00:03 L'été a été très chaud aussi dans les services d'urgence des hôpitaux.
00:07 Théo, c'est ce que montre le syndicat Samu Urgences de France avec ce bilan de l'été publié aujourd'hui.
00:12 - Oui, un rapport qui dit que 163 services d'urgence ont dû fermer au moins une fois cet été,
00:18 presque un sur deux dans le pays.
00:21 Bonjour Éric Thibault.
00:23 - Oui, bonjour.
00:24 - Vous êtes aussi membre de Samu Urgences de France
00:26 et médecin-chef du service des urgences de Colmar et du Smur.
00:31 D'après votre syndicat, il y a eu cet été dans le Haut-Rhin et le Bas-Rhin
00:35 de une à trois fermetures de services d'urgence.
00:38 On est à plus de neuf par exemple dans des départements comme la Gironde ou le Rhône.
00:42 Est-ce que finalement en Alsace, on s'en est un peu mieux sorti qu'ailleurs ?
00:47 - Alors il faut surtout, je pense, corréler ces chiffres.
00:49 À combien il y a de services d'urgence dans le département ?
00:52 - Sur la Gironde, Bordeaux reste une très très grosse ville avec beaucoup de services d'urgence.

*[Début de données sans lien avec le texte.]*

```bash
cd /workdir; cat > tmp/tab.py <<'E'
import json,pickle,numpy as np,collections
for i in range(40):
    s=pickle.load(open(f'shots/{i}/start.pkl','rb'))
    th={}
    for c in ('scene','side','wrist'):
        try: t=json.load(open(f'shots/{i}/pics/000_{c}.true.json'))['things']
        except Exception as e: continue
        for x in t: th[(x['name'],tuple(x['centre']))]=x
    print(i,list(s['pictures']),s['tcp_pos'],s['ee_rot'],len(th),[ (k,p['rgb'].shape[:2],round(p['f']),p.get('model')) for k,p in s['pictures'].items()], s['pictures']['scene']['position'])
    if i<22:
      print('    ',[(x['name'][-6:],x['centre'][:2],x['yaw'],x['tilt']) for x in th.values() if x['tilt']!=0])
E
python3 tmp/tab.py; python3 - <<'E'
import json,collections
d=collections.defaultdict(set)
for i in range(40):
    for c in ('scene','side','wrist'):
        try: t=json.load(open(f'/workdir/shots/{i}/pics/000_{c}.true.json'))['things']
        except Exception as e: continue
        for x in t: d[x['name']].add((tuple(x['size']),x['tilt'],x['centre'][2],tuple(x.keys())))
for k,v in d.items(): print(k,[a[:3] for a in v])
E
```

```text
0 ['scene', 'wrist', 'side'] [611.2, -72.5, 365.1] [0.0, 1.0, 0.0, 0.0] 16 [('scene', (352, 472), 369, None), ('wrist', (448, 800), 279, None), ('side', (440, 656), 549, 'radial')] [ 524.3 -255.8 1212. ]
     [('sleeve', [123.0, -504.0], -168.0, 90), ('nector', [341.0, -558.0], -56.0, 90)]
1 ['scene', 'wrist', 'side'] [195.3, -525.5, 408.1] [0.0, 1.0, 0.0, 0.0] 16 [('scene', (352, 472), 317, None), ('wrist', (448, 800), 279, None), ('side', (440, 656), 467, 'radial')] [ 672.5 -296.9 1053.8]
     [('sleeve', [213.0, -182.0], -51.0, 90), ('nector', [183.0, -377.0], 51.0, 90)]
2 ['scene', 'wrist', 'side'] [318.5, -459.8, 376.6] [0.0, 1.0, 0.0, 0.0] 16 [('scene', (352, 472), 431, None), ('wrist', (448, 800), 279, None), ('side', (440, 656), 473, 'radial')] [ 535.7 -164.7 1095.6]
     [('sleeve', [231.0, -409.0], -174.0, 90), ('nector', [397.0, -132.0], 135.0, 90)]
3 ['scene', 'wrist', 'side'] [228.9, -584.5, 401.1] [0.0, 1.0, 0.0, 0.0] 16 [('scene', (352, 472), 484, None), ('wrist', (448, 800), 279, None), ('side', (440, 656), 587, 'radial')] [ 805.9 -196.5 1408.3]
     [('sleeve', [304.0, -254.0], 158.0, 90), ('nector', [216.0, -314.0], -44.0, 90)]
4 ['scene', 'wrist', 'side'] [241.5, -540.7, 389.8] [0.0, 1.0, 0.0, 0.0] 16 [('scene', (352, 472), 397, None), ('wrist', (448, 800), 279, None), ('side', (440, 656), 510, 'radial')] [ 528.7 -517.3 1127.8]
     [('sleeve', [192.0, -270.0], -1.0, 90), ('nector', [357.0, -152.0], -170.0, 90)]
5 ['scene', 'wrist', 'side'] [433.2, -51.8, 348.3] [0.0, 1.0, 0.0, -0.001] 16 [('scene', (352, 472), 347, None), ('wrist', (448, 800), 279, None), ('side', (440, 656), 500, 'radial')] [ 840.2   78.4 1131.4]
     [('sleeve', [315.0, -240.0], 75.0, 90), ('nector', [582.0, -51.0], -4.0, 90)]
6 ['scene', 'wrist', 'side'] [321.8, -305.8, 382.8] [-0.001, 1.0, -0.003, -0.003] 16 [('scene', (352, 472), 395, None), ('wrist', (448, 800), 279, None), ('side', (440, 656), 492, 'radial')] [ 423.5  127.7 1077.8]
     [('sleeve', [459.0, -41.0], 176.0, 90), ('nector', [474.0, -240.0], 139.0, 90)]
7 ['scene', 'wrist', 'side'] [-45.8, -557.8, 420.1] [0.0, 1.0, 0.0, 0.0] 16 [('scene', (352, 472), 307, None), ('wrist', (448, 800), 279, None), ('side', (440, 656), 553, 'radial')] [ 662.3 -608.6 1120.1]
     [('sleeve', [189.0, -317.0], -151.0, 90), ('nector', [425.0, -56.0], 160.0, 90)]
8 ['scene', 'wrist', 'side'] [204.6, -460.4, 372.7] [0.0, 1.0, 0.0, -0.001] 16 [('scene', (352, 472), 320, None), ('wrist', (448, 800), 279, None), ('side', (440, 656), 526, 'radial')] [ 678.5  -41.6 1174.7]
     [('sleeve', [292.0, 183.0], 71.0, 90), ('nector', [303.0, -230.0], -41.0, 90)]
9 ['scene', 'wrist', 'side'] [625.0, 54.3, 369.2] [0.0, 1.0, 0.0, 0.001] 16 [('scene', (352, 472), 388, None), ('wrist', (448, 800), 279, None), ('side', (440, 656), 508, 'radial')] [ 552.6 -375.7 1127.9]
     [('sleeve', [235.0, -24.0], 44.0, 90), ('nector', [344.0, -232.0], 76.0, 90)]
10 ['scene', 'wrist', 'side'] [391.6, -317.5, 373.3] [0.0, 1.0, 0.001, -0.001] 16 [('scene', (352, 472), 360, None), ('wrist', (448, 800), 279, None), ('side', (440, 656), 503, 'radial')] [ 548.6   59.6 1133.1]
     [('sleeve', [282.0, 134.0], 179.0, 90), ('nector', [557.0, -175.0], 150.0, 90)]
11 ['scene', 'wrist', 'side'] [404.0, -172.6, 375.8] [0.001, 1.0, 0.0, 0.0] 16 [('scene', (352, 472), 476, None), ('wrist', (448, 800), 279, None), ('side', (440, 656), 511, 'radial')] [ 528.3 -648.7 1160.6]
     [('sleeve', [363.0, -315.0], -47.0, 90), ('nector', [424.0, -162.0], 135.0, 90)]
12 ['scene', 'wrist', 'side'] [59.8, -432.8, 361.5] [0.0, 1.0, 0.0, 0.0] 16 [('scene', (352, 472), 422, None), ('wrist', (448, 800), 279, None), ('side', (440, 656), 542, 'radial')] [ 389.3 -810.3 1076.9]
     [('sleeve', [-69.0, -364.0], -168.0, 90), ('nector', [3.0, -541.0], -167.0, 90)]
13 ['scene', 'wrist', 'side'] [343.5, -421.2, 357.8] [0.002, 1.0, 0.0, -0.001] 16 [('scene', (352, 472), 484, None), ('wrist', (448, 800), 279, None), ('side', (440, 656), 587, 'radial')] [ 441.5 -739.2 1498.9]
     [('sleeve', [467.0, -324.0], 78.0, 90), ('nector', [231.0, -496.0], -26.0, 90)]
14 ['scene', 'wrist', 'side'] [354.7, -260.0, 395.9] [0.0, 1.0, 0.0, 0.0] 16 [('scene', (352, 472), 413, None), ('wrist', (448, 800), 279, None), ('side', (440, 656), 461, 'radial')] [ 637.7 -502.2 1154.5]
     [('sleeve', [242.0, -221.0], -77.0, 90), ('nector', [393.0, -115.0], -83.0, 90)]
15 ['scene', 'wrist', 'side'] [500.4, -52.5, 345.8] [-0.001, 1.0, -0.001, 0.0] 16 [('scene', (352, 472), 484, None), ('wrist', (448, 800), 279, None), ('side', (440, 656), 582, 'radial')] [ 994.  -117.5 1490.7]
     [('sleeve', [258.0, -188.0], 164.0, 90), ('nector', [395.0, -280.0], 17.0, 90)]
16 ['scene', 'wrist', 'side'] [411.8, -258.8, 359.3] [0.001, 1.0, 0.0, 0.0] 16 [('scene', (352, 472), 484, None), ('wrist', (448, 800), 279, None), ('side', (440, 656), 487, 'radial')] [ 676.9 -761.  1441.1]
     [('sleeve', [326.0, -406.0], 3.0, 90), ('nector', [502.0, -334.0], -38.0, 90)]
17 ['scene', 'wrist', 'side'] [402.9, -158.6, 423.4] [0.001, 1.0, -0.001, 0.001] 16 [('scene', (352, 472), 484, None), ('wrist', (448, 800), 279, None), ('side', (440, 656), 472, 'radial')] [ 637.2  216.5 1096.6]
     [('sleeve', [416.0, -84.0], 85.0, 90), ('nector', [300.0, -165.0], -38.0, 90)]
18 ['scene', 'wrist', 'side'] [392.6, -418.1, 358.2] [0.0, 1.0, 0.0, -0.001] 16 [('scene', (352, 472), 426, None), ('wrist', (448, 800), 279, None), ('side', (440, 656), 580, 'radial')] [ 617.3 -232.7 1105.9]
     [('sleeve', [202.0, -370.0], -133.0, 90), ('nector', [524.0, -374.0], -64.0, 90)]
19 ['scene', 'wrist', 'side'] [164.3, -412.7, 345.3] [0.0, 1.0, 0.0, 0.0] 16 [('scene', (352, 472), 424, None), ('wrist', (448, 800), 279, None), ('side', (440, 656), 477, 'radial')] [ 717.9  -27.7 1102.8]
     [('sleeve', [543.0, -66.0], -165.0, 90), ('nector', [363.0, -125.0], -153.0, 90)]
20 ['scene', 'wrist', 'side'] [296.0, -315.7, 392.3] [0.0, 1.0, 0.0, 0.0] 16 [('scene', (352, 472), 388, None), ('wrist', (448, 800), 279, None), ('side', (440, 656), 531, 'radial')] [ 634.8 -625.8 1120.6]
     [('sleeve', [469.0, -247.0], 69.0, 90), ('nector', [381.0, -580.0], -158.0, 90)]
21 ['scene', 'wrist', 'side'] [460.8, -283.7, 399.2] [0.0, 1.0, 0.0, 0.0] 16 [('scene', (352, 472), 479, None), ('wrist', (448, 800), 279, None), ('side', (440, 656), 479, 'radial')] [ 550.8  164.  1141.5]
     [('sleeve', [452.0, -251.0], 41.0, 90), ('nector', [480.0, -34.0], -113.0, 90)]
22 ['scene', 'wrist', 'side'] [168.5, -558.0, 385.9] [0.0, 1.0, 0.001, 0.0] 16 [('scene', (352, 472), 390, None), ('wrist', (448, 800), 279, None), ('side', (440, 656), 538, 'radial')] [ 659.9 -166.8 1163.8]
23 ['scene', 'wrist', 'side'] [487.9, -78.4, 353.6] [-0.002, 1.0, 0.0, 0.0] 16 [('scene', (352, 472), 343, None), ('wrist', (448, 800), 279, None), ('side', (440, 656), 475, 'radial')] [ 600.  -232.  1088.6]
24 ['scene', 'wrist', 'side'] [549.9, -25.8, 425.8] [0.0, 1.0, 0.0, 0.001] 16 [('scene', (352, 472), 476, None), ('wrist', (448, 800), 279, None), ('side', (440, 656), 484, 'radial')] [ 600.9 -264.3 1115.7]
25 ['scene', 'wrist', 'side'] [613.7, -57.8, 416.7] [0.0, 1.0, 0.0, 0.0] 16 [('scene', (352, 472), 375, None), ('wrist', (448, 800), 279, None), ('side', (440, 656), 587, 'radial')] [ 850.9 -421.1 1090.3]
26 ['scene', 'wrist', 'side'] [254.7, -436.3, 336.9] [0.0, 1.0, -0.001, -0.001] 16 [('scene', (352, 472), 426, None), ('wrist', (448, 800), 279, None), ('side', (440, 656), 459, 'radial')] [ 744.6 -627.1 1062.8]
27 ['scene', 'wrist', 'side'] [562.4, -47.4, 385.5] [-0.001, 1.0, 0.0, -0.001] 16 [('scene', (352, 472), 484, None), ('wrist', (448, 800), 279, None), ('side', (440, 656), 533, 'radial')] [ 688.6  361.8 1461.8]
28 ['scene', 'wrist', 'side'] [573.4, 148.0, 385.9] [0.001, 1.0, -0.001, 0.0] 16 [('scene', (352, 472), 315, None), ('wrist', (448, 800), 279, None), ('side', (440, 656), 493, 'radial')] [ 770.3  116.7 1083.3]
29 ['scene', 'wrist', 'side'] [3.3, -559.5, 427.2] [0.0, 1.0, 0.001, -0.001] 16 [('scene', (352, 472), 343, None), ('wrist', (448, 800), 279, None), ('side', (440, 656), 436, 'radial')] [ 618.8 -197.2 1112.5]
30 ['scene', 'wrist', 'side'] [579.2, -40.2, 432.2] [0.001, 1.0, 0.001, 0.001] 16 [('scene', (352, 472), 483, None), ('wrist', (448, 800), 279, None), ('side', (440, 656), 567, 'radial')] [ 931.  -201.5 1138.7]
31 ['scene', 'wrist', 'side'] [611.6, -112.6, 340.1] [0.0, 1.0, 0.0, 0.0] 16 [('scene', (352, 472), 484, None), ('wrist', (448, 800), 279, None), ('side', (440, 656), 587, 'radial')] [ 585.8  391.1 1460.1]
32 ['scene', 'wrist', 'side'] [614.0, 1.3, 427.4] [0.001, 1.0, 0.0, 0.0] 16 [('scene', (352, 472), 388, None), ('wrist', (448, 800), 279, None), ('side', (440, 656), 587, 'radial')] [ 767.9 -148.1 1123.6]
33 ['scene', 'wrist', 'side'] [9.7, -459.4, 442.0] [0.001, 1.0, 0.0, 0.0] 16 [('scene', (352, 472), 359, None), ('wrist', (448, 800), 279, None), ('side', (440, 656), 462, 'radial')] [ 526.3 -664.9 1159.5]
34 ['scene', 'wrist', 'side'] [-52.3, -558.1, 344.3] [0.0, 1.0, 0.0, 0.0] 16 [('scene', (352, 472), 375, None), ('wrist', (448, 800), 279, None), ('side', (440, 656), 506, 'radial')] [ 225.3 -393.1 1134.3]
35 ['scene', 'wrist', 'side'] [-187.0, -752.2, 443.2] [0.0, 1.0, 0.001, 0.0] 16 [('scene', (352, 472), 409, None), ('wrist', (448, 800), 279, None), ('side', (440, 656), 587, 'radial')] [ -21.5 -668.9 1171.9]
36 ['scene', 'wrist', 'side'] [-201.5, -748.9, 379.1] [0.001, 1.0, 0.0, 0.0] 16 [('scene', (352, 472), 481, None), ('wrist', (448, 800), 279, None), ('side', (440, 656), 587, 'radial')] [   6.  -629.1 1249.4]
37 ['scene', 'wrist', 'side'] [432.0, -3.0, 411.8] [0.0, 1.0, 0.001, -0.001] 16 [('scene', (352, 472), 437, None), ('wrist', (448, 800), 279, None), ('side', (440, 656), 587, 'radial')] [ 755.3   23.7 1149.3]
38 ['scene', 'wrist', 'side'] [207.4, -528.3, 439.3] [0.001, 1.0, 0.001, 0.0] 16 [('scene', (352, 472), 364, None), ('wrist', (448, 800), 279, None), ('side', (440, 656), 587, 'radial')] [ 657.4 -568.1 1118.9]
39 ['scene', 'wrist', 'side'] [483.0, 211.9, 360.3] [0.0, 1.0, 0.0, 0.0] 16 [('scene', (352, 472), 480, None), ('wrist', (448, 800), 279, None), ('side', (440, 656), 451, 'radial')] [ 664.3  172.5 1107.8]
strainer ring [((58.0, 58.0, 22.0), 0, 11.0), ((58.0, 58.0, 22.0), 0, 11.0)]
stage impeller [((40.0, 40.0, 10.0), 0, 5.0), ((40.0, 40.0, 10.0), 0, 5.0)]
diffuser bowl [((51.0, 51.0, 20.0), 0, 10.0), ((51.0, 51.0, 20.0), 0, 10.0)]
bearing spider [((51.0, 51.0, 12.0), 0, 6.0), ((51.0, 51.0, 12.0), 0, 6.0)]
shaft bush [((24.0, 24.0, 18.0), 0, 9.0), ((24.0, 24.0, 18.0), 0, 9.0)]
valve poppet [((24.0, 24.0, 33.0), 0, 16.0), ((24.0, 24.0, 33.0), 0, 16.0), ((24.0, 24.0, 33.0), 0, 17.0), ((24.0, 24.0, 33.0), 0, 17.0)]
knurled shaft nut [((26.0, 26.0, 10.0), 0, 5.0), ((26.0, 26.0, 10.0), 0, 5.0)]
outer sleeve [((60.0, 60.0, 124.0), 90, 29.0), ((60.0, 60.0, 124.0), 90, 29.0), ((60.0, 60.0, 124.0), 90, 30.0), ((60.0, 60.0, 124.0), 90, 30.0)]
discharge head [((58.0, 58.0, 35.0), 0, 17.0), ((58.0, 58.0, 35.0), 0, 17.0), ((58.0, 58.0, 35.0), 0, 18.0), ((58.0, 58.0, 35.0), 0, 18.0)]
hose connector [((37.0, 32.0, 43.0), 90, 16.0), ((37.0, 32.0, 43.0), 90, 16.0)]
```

00:57 Donc ça reste à rapporter au nombre de services existants à la base.
01:01 - Donc ça a été compliqué en Alsace quand même ?
01:05 - Je pense que ça a été compliqué partout et en Alsace pas moins qu'ailleurs.
01:11 - On a parlé de la situation à Strasbourg notamment dans nos journaux ce matin
01:16 avec ce droit d'alerte qui a été utilisé par des soignants.
01:19 Il n'y a pas eu de mécanisme mis en place par le gouvernement, contrairement à l'été dernier
01:25 où le rappel avait été battu.
01:27 Est-ce que la situation a été pire que l'été dernier ?
01:30 - Vous savez, on a le sentiment depuis des années que ça se dégrade chaque année.
01:34 Et chaque année malheureusement ce sentiment se confirme.
01:37 Et notre ministre fraîchement nommé a quand même réussi à dire à mi-août
01:42 qu'il n'y avait pas plus d'événements indésirables graves déclarés sur la France.
01:46 Donc la situation n'était pas pire que les années d'avant.
01:48 En effet, je pense que la situation à Strasbourg en particulier est caricaturale
01:52 et démontre à quel point notre système de santé est en train de s'effondrer.
01:55 Et le gouvernement regarde ailleurs.
01:57 - Est-ce que vous redoutez la disparition des services d'urgence accessibles à tout moment ?
02:01 Certains services sont déjà fermés cet été en Alsace.
02:04 Est-ce que vous en avez souffert ?
02:06 Est-ce que vous avez aussi été victime de longues heures d'attente dans les services d'urgence ?
02:10 Venez nous le dire ce matin sur France Bleu Alsace, France 3 Alsace, 03 88 25 15 15.
02:15 On en parle avec le médecin-chef du service des urgences de Colmar et du SMUR.
02:19 - Eric Thibault, la mise en place d'un service de régulation
02:23 en passant par le SAMU pour arriver aux urgences,
02:25 c'est ce qui a été fait à Saverne par exemple cet été,
02:27 est-ce que c'est une bonne solution ?
02:29 - Alors, ce n'est pas une bonne solution.
02:32 On gère le fait qu'on n'est plus capable d'admettre tout le monde comme auparavant.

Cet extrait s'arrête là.